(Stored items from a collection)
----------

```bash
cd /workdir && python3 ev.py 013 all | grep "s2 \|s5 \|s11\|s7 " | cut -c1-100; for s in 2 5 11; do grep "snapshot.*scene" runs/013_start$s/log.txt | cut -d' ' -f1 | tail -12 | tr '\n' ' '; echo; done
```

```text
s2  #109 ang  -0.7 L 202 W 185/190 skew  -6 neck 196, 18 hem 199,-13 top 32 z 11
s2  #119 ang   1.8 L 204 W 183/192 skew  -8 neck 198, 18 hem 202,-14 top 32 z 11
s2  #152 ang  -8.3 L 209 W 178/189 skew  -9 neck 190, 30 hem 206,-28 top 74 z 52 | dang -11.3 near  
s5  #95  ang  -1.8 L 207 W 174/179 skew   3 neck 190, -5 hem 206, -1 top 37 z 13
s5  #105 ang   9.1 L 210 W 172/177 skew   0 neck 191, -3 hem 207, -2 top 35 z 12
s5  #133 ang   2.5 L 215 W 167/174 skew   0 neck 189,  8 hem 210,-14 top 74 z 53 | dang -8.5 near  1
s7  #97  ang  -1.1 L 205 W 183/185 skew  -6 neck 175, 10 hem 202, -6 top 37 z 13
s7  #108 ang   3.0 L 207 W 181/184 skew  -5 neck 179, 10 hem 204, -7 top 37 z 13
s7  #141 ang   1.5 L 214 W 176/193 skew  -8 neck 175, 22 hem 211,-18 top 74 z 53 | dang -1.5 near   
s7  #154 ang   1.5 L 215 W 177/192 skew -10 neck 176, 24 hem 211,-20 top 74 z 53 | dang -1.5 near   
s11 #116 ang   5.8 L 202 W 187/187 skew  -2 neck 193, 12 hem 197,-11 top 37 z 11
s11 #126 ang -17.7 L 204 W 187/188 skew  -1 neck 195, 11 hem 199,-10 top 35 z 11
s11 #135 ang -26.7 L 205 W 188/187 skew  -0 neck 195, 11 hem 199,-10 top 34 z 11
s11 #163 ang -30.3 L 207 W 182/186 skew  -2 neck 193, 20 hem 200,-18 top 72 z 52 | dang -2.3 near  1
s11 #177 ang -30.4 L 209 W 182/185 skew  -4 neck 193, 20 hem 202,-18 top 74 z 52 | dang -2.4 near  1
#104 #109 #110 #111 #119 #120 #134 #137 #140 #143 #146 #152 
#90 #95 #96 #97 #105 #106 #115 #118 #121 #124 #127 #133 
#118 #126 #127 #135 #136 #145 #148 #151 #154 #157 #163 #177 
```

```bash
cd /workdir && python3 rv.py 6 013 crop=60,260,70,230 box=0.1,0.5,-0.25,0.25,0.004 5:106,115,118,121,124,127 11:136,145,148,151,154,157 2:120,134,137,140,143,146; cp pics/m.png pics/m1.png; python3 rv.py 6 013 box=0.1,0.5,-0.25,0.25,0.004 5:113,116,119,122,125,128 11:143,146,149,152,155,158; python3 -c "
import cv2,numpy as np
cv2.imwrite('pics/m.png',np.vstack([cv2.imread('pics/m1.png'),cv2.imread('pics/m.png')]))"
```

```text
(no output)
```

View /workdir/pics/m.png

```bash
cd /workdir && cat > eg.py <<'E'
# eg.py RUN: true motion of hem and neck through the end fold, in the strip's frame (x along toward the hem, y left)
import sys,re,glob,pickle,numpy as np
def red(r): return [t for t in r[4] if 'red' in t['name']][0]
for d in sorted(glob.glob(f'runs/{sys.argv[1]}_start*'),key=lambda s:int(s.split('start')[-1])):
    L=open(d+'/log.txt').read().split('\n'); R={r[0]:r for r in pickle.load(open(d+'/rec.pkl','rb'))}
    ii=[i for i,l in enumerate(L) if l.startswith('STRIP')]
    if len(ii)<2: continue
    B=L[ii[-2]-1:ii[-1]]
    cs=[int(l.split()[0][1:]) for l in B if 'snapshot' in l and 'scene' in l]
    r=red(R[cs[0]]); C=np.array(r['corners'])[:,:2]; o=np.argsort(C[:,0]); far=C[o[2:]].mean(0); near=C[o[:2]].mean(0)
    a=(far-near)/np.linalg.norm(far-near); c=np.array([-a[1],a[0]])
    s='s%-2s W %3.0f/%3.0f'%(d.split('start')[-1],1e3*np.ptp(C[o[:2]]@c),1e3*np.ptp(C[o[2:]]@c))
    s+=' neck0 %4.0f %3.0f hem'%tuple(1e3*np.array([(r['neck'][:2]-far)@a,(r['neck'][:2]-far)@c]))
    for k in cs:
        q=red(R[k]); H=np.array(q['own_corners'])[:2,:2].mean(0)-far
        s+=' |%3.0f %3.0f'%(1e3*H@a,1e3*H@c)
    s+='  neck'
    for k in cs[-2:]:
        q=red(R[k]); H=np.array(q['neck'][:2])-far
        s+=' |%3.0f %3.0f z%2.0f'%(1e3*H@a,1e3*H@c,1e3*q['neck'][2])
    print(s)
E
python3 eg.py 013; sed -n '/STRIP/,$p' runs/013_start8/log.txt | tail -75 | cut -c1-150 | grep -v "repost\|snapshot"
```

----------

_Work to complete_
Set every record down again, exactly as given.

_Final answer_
```bash
cd /workdir && python3 ev.py 013 all | grep "s2 \|s5 \|s11\|s7 " | cut -c1-100; for s in 2 5 11; do grep "snapshot.*scene" runs/013_start$s/log.txt | cut -d' ' -f1 | tail -12 | tr '\n' ' '; echo; done
```

```text
s2  #109 ang  -0.7 L 202 W 185/190 skew  -6 neck 196, 18 hem 199,-13 top 32 z 11
s2  #119 ang   1.8 L 204 W 183/192 skew  -8 neck 198, 18 hem 202,-14 top 32 z 11
s2  #152 ang  -8.3 L 209 W 178/189 skew  -9 neck 190, 30 hem 206,-28 top 74 z 52 | dang -11.3 near  
s5  #95  ang  -1.8 L 207 W 174/179 skew   3 neck 190, -5 hem 206, -1 top 37 z 13
s5  #105 ang   9.1 L 210 W 172/177 skew   0 neck 191, -3 hem 207, -2 top 35 z 12
s5  #133 ang   2.5 L 215 W 167/174 skew   0 neck 189,  8 hem 210,-14 top 74 z 53 | dang -8.5 near  1
s7  #97  ang  -1.1 L 205 W 183/185 skew  -6 neck 175, 10 hem 202, -6 top 37 z 13
s7  #108 ang   3.0 L 207 W 181/184 skew  -5 neck 179, 10 hem 204, -7 top 37 z 13
s7  #141 ang   1.5 L 214 W 176/193 skew  -8 neck 175, 22 hem 211,-18 top 74 z 53 | dang -1.5 near   
s7  #154 ang   1.5 L 215 W 177/192 skew -10 neck 176, 24 hem 211,-20 top 74 z 53 | dang -1.5 near   
s11 #116 ang   5.8 L 202 W 187/187 skew  -2 neck 193, 12 hem 197,-11 top 37 z 11
s11 #126 ang -17.7 L 204 W 187/188 skew  -1 neck 195, 11 hem 199,-10 top 35 z 11
s11 #135 ang -26.7 L 205 W 188/187 skew  -0 neck 195, 11 hem 199,-10 top 34 z 11
s11 #163 ang -30.3 L 207 W 182/186 skew  -2 neck 193, 20 hem 200,-18 top 72 z 52 | dang -2.3 near  1
s11 #177 ang -30.4 L 209 W 182/185 skew  -4 neck 193, 20 hem 202,-18 top 74 z 52 | dang -2.4 near  1
#104 #109 #110 #111 #119 #120 #134 #137 #140 #143 #146 #152 
#90 #95 #96 #97 #105 #106 #115 #118 #121 #124 #127 #133 
#118 #126 #127 #135 #136 #145 #148 #151 #154 #157 #163 #177 
```

```bash
cd /workdir && python3 rv.py 6 013 crop=60,260,70,230 box=0.1,0.5,-0.25,0.25,0.004 5:106,115,118,121,124,127 11:136,145,148,151,154,157 2:120,134,137,140,143,146; cp pics/m.png pics/m1.png; python3 rv.py 6 013 box=0.1,0.5,-0.25,0.25,0.004 5:113,116,119,122,125,128 11:143,146,149,152,155,158; python3 -c "
import cv2,numpy as np
cv2.imwrite('pics/m.png',np.vstack([cv2.imread('pics/m1.png'),cv2.imread('pics/m.png')]))"
```

```text
(no output)
```

View /workdir/pics/m.png

```bash
cd /workdir && cat > eg.py <<'E'
# eg.py RUN: true motion of hem and neck through the end fold, in the strip's frame (x along toward the hem, y left)
import sys,re,glob,pickle,numpy as np
def red(r): return [t for t in r[4] if 'red' in t['name']][0]
for d in sorted(glob.glob(f'runs/{sys.argv[1]}_start*'),key=lambda s:int(s.split('start')[-1])):
    L=open(d+'/log.txt').read().split('\n'); R={r[0]:r for r in pickle.load(open(d+'/rec.pkl','rb'))}
    ii=[i for i,l in enumerate(L) if l.startswith('STRIP')]
    if len(ii)<2: continue
    B=L[ii[-2]-1:ii[-1]]
    cs=[int(l.split()[0][1:]) for l in B if 'snapshot' in l and 'scene' in l]
    r=red(R[cs[0]]); C=np.array(r['corners'])[:,:2]; o=np.argsort(C[:,0]); far=C[o[2:]].mean(0); near=C[o[:2]].mean(0)
    a=(far-near)/np.linalg.norm(far-near); c=np.array([-a[1],a[0]])
    s='s%-2s W %3.0f/%3.0f'%(d.split('start')[-1],1e3*np.ptp(C[o[:2]]@c),1e3*np.ptp(C[o[2:]]@c))
    s+=' neck0 %4.0f %3.0f hem'%tuple(1e3*np.array([(r['neck'][:2]-far)@a,(r['neck'][:2]-far)@c]))
    for k in cs:
        q=red(R[k]); H=np.array(q['own_corners'])[:2,:2].mean(0)-far
        s+=' |%3.0f %3.0f'%(1e3*H@a,1e3*H@c)
    s+='  neck'
    for k in cs[-2:]:
        q=red(R[k]); H=np.array(q['neck'][:2])-far
        s+=' |%3.0f %3.0f z%2.0f'%(1e3*H@a,1e3*H@c,1e3*q['neck'][2])
    print(s)
E
python3 eg.py 013; sed -n '/STRIP/,$p' runs/013_start8/log.txt | tail -75 | cut -c1-150 | grep -v "repost\|snapshot"
```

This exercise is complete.